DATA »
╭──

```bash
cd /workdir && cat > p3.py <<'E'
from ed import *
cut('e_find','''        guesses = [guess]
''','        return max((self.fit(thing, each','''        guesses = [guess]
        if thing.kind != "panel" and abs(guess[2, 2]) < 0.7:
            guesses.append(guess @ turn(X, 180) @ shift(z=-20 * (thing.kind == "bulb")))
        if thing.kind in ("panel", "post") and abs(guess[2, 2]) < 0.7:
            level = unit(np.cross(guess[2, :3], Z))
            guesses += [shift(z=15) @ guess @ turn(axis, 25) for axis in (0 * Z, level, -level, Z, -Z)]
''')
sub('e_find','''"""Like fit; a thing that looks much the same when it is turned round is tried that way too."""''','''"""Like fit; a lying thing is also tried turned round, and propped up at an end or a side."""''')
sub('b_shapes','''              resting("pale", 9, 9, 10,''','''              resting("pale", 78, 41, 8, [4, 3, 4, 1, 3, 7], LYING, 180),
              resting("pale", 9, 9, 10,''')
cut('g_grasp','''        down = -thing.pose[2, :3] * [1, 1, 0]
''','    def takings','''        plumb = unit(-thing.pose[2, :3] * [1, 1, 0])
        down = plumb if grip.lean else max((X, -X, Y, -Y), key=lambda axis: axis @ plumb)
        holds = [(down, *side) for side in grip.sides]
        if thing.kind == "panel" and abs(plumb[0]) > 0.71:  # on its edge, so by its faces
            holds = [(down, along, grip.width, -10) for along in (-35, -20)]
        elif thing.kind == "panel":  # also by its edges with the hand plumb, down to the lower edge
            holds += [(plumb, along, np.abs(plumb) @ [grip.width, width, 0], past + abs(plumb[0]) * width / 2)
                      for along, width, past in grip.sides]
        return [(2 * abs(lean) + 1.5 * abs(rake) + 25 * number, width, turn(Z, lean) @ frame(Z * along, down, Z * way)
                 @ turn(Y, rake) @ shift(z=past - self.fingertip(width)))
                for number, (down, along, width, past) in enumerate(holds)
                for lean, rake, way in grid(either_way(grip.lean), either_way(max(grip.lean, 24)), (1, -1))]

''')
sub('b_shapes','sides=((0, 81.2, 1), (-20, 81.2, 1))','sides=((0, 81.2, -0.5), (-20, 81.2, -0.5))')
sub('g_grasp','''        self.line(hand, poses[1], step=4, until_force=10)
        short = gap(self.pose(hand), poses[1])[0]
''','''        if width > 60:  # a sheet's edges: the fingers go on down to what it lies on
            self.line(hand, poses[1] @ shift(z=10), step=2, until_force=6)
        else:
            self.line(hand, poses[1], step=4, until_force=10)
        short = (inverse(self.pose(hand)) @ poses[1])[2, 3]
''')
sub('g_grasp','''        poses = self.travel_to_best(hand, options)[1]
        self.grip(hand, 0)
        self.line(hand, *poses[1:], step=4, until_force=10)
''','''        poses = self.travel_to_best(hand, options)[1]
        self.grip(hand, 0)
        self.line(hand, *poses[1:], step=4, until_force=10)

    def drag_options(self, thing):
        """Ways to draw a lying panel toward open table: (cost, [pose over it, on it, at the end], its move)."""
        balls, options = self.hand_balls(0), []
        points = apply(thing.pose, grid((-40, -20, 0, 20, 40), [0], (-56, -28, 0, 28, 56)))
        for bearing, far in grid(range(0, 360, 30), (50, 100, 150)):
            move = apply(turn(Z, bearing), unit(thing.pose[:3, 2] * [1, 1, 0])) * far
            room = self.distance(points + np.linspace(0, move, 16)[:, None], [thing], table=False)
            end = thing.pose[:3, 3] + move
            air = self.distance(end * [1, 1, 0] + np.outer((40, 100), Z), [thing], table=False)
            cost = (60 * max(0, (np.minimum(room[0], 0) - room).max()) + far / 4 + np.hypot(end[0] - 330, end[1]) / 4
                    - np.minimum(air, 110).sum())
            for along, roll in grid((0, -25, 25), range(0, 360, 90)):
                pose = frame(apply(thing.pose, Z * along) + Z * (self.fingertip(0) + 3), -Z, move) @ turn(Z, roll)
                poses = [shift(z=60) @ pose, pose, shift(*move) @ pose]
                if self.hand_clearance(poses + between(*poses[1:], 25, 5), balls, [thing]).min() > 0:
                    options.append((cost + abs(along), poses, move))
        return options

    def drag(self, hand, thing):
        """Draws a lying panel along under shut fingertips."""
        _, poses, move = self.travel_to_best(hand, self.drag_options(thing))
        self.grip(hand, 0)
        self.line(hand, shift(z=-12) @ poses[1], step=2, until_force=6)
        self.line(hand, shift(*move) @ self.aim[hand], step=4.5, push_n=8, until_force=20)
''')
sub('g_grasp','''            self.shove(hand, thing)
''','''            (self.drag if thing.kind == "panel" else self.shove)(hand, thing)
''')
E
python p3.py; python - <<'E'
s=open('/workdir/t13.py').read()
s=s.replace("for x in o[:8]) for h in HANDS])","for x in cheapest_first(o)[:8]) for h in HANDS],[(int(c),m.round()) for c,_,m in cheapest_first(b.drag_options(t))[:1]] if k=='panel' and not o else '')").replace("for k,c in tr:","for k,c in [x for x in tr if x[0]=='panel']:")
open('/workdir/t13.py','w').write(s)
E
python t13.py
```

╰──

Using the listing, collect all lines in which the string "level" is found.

            level = unit(np.cross(guess[2, :3], Z))
            guesses += [shift(z=15) @ guess @ turn(axis, 25) for axis in (0 * Z, level, -level, Z, -Z)]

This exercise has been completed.